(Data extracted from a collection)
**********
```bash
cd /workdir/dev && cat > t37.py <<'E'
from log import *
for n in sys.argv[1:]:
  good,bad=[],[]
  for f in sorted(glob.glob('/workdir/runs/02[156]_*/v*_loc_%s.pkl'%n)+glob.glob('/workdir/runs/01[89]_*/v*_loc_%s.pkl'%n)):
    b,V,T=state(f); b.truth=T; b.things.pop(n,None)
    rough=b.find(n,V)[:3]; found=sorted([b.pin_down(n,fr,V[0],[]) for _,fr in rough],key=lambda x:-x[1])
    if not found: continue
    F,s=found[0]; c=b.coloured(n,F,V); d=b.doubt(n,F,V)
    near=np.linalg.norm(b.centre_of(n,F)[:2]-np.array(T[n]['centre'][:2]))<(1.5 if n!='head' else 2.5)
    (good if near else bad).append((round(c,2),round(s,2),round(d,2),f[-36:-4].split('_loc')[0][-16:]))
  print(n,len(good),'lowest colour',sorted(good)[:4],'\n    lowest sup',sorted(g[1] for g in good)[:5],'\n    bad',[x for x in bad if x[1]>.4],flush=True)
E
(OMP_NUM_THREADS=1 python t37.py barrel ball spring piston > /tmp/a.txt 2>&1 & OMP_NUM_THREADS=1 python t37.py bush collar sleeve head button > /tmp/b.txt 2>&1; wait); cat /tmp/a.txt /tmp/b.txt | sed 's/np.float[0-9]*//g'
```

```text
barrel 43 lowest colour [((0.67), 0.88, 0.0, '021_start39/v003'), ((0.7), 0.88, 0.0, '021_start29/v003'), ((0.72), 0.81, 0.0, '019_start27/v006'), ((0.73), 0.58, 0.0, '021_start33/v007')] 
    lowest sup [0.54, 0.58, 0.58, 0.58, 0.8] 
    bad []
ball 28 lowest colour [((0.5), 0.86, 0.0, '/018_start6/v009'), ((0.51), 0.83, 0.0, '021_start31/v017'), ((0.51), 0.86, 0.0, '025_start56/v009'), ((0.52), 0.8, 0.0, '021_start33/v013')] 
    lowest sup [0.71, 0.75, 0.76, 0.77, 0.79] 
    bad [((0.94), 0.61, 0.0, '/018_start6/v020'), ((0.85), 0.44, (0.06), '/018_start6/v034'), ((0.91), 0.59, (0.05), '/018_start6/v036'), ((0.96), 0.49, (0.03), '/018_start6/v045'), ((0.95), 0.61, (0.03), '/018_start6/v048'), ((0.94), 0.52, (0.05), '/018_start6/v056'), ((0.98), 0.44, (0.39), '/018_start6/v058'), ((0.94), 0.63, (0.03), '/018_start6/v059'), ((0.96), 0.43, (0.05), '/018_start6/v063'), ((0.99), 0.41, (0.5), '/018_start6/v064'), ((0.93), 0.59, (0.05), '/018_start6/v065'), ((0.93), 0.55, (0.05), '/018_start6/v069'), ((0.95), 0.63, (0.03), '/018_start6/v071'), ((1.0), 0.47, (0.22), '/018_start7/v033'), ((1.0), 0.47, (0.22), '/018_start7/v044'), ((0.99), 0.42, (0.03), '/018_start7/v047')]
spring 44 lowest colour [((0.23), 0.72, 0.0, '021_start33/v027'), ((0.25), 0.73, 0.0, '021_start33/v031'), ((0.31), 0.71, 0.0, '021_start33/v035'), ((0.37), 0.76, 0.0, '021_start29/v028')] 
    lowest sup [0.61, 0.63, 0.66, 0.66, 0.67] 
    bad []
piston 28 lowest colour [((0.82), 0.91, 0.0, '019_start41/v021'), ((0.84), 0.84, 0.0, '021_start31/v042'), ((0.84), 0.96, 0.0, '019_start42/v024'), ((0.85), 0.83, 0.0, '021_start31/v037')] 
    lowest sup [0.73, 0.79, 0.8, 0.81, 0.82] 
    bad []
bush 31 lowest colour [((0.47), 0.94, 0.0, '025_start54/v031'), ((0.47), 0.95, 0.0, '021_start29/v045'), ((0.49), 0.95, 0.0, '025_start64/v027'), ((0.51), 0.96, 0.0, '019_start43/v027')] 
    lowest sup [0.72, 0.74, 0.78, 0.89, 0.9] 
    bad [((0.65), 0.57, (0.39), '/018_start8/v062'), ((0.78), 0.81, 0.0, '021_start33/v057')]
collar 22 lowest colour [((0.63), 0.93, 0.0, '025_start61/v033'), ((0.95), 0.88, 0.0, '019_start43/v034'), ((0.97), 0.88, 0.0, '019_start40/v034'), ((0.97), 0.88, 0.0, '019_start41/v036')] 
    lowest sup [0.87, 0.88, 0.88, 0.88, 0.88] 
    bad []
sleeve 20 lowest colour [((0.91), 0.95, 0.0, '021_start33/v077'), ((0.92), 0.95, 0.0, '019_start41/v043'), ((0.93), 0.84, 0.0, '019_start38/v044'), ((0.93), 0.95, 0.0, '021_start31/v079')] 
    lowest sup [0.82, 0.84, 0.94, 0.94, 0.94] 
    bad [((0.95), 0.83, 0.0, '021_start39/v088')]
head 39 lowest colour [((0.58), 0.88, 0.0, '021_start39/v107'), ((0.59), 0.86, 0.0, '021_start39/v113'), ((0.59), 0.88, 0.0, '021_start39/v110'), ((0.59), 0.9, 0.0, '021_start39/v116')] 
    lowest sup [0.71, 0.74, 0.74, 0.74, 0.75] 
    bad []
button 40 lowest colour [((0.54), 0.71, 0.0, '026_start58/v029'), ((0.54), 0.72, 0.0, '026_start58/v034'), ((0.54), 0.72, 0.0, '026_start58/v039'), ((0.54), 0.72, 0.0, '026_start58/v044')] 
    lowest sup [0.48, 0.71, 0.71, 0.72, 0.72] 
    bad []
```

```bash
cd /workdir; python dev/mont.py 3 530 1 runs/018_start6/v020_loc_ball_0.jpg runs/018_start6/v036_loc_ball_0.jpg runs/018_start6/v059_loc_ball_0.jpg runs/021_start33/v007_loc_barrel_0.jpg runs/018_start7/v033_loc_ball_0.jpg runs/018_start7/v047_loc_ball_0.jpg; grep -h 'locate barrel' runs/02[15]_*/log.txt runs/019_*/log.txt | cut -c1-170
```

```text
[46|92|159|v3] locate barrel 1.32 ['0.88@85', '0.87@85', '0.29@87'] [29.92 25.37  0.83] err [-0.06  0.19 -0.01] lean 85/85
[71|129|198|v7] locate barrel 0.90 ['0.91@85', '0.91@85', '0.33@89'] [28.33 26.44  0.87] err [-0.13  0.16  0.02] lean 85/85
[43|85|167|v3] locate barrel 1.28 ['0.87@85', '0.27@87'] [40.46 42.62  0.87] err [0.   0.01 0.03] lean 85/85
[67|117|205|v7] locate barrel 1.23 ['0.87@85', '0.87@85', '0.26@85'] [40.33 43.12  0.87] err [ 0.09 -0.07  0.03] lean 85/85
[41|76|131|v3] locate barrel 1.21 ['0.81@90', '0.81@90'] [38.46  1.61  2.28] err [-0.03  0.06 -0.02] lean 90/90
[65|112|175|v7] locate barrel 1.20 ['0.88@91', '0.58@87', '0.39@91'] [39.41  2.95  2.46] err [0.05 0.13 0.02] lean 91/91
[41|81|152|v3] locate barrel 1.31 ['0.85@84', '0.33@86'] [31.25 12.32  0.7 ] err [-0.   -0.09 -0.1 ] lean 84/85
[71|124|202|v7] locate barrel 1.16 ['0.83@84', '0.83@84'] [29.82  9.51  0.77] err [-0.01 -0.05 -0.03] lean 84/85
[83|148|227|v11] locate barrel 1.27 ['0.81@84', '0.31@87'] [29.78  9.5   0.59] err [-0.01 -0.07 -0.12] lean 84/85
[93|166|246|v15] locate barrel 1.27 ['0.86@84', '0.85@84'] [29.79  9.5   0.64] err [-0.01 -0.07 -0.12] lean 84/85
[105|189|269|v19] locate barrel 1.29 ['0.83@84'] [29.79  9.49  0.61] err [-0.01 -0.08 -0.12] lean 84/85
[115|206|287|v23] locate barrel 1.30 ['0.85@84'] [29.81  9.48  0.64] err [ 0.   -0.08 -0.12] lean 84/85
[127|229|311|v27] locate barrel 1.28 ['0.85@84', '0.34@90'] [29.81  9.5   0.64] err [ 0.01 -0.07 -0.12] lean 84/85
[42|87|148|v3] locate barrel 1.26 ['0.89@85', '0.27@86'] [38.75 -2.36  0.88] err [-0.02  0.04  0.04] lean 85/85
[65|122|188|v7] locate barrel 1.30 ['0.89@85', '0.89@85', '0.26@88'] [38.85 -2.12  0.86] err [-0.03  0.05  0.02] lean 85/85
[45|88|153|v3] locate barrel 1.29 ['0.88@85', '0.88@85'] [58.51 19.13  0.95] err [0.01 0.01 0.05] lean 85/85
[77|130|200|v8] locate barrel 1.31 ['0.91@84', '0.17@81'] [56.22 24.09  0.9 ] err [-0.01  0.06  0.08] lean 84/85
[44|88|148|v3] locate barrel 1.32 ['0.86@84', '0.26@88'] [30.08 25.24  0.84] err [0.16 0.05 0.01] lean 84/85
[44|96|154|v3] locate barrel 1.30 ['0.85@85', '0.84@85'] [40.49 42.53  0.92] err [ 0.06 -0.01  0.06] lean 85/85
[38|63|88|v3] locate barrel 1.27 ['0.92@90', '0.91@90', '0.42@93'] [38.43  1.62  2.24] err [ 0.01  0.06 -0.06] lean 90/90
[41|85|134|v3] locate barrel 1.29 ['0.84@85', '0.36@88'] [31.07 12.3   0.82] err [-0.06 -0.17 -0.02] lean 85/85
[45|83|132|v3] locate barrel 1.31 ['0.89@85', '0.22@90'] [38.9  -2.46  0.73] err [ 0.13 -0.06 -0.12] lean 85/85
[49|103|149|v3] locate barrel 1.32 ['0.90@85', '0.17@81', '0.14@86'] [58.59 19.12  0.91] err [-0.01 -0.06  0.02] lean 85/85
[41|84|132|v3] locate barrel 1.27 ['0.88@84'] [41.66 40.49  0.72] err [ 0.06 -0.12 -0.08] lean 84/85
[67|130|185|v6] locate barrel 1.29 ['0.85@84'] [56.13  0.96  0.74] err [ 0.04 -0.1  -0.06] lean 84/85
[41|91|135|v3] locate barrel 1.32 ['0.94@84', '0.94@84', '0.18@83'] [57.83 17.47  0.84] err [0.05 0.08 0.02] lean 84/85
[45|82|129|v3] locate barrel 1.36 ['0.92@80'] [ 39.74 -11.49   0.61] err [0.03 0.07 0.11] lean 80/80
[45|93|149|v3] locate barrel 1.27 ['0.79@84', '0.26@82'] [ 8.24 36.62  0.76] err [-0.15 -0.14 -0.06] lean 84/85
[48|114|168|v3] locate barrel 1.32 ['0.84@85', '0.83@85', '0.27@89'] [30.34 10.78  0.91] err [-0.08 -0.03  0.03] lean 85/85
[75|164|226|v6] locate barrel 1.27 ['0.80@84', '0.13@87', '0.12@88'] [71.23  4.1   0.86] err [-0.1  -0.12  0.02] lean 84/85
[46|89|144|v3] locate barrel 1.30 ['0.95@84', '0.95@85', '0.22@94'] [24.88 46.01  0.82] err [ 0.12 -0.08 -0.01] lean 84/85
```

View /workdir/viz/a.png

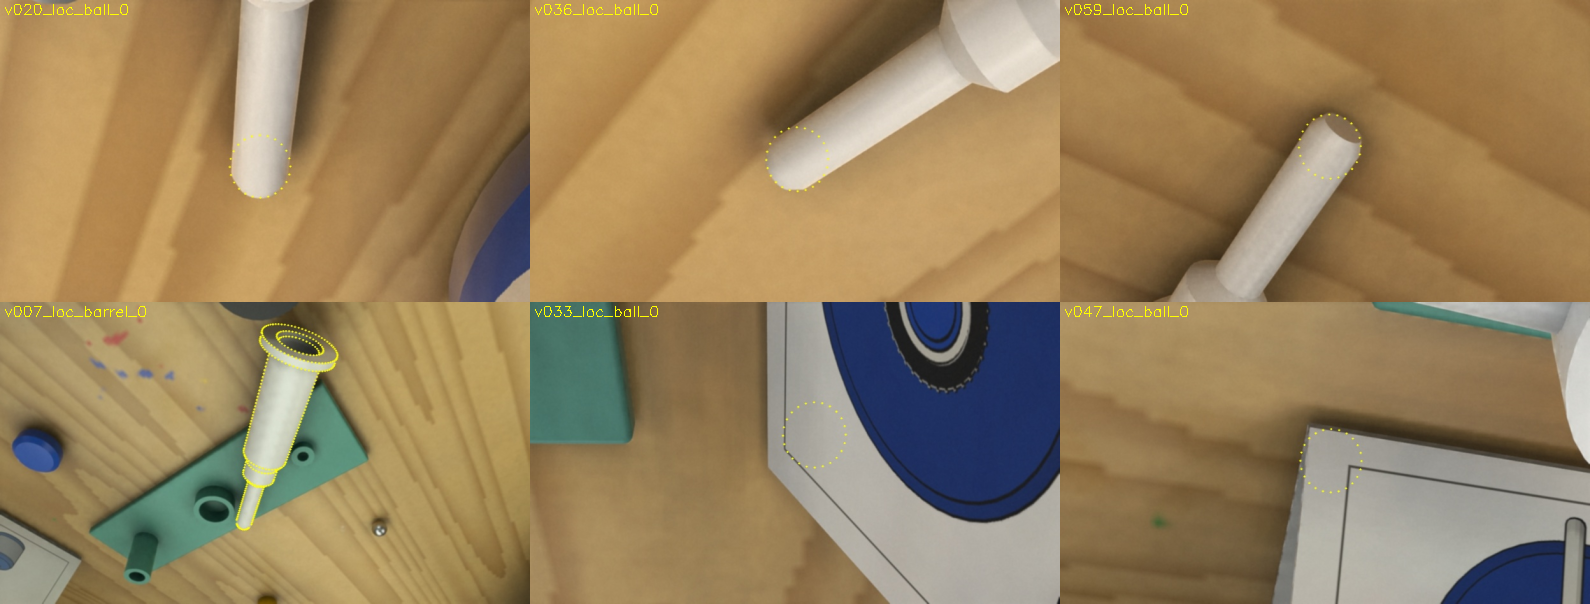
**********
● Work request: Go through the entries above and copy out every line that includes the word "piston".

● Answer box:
(OMP_NUM_THREADS=1 python t37.py barrel ball spring piston > /tmp/a.txt 2>&1 & OMP_NUM_THREADS=1 python t37.py bush collar sleeve head button > /tmp/b.txt 2>&1; wait); cat /tmp/a.txt /tmp/b.txt | sed 's/np.float[0-9]*//g'
piston 28 lowest colour [((0.82), 0.91, 0.0, '019_start41/v021'), ((0.84), 0.84, 0.0, '021_start31/v042'), ((0.84), 0.96, 0.0, '019_start42/v024'), ((0.85), 0.83, 0.0, '021_start31/v037')] 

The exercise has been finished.